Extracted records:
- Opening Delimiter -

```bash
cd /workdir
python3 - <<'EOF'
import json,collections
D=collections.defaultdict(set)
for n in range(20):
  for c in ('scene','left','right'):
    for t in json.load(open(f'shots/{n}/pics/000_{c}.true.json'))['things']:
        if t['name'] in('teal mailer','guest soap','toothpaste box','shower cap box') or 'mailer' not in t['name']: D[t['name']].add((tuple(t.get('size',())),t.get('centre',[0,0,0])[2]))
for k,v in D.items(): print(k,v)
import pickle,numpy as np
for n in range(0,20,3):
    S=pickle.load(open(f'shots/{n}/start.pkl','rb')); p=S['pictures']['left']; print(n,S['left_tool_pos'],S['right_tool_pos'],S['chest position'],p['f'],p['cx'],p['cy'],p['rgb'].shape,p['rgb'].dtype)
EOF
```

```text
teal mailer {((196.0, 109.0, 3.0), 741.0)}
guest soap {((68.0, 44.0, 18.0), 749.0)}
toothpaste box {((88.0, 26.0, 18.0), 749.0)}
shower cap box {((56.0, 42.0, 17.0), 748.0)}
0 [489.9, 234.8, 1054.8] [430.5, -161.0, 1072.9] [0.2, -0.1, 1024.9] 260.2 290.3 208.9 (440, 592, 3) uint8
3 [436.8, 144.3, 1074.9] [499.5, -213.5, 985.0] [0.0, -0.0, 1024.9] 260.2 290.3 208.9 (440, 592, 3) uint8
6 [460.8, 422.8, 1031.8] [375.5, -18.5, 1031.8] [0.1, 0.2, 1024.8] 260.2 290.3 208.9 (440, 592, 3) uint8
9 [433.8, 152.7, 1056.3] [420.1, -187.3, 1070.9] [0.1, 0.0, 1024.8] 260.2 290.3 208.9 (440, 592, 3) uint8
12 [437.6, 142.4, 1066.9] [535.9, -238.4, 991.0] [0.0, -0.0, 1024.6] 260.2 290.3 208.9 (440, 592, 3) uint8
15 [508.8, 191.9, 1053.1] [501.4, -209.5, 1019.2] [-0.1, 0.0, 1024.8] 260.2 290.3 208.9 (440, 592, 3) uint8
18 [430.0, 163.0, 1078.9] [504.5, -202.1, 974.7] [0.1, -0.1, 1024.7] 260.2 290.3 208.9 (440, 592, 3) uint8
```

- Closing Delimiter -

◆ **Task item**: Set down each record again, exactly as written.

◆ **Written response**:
```bash
cd /workdir
python3 - <<'EOF'
import json,collections
D=collections.defaultdict(set)
for n in range(20):
  for c in ('scene','left','right'):
    for t in json.load(open(f'shots/{n}/pics/000_{c}.true.json'))['things']:
        if t['name'] in('teal mailer','guest soap','toothpaste box','shower cap box') or 'mailer' not in t['name']: D[t['name']].add((tuple(t.get('size',())),t.get('centre',[0,0,0])[2]))
for k,v in D.items(): print(k,v)
import pickle,numpy as np
for n in range(0,20,3):
    S=pickle.load(open(f'shots/{n}/start.pkl','rb')); p=S['pictures']['left']; print(n,S['left_tool_pos'],S['right_tool_pos'],S['chest position'],p['f'],p['cx'],p['cy'],p['rgb'].shape,p['rgb'].dtype)
EOF
```

```text
teal mailer {((196.0, 109.0, 3.0), 741.0)}
guest soap {((68.0, 44.0, 18.0), 749.0)}
toothpaste box {((88.0, 26.0, 18.0), 749.0)}
shower cap box {((56.0, 42.0, 17.0), 748.0)}
0 [489.9, 234.8, 1054.8] [430.5, -161.0, 1072.9] [0.2, -0.1, 1024.9] 260.2 290.3 208.9 (440, 592, 3) uint8
3 [436.8, 144.3, 1074.9] [499.5, -213.5, 985.0] [0.0, -0.0, 1024.9] 260.2 290.3 208.9 (440, 592, 3) uint8
6 [460.8, 422.8, 1031.8] [375.5, -18.5, 1031.8] [0.1, 0.2, 1024.8] 260.2 290.3 208.9 (440, 592, 3) uint8
9 [433.8, 152.7, 1056.3] [420.1, -187.3, 1070.9] [0.1, 0.0, 1024.8] 260.2 290.3 208.9 (440, 592, 3) uint8
12 [437.6, 142.4, 1066.9] [535.9, -238.4, 991.0] [0.0, -0.0, 1024.6] 260.2 290.3 208.9 (440, 592, 3) uint8
15 [508.8, 191.9, 1053.1] [501.4, -209.5, 1019.2] [-0.1, 0.0, 1024.8] 260.2 290.3 208.9 (440, 592, 3) uint8
18 [430.0, 163.0, 1078.9] [504.5, -202.1, 974.7] [0.1, -0.1, 1024.7] 260.2 290.3 208.9 (440, 592, 3) uint8
```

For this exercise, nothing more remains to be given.